The NRA posted this about the topic: "As much as the Brady Campaign, Bloomberg’s Everytown, and the Obama administration contend that submitting oneself to the FBI’s National Instant Criminal Background Check System (NICS) is a fast and simple process that does not significantly burden lawful firearms transferees, the fact is that for many of Americans that simply isn’t true. Each year thousands of Americans are wrongfully denied their Second Amendment rights when NICS incorrectly determines that they are prohibited from firearm ownership. Compounding this grave injustice, this week the FBI made public that they have stopped processing NICS denial appeals.
News of this personnel shift comes on the heels of Barack Obama’s much-publicized executive actions on gun control. Included in these actions was an intent to “hire more than 230 additional examiners and other staff to help process [NICS] checks.” When asked about this action in a January 20hearing of the Senate Appropriations Committee’s Subcommittee on Commerce, Justice, Science, and Related Agencies, Attorney General Loretta Lynch made clear that this plan would require some Congressional cooperation for funding, noting, “With respect to the 230, we do hope to begin hiring of that with using this fiscal year's appropriation. And then the 2017 request would allow us to maintain that.” Given the circumstances surrounding the public disclosure of the suspension of processing denial appeals, the personnel maneuver has the appearance of being a cynical bargaining chip in the pursuit of more resources.

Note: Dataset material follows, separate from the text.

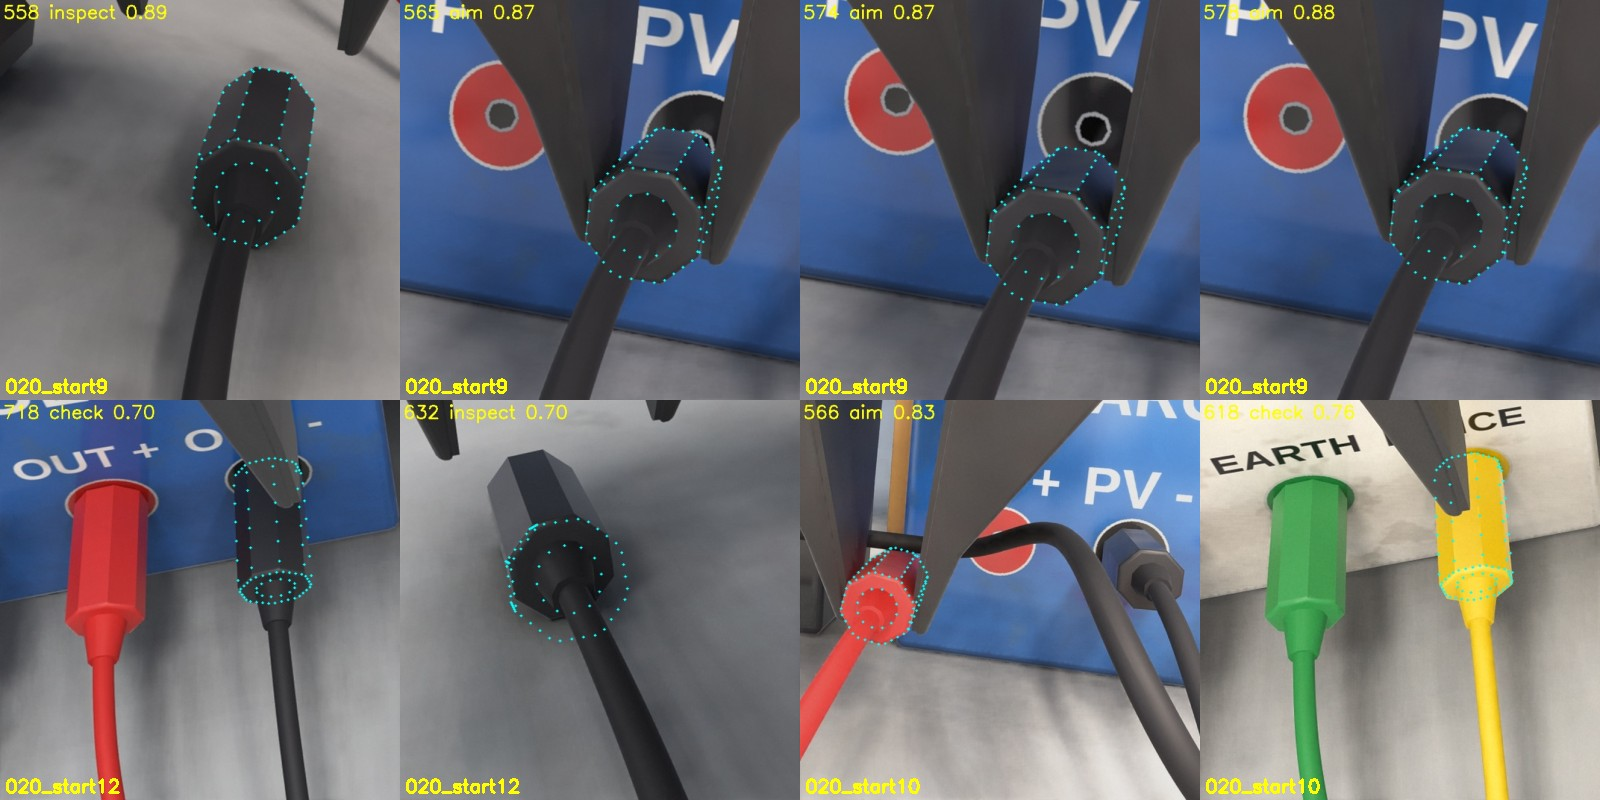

It is important to understand the severe scope of the problem of erroneous denials, and thus the need for a well-functioning denial appeals process. FBI’s own informational materials provide evidence of the system’s potential for mistakes. The agency’s 2014 NICS operations report, for example, explains that a denial merely “indicates the prospective firearms transferee or another individual with a similar name and/or similar descriptive features was matched with either federally prohibiting criteria or state-prohibiting criteria.” In 2014, 90,895 federal NICS checks resulted in a denial. That same year, 4,411 NICS denials were later overturned through the appeals process, or close to 5 percent of total denials that year."
This is a major problem as the Constitution guarantees that an individual cannot be deprived of liberty without the due process of law. When the FBI, or any other arm of the state, deprives a citizen of their rights without due process it should be of great concern and the government should correct the error. While there has been a large increase in NICS checks in recent years, suspending the NICS appeals process is not an acceptable means of meeting new demand.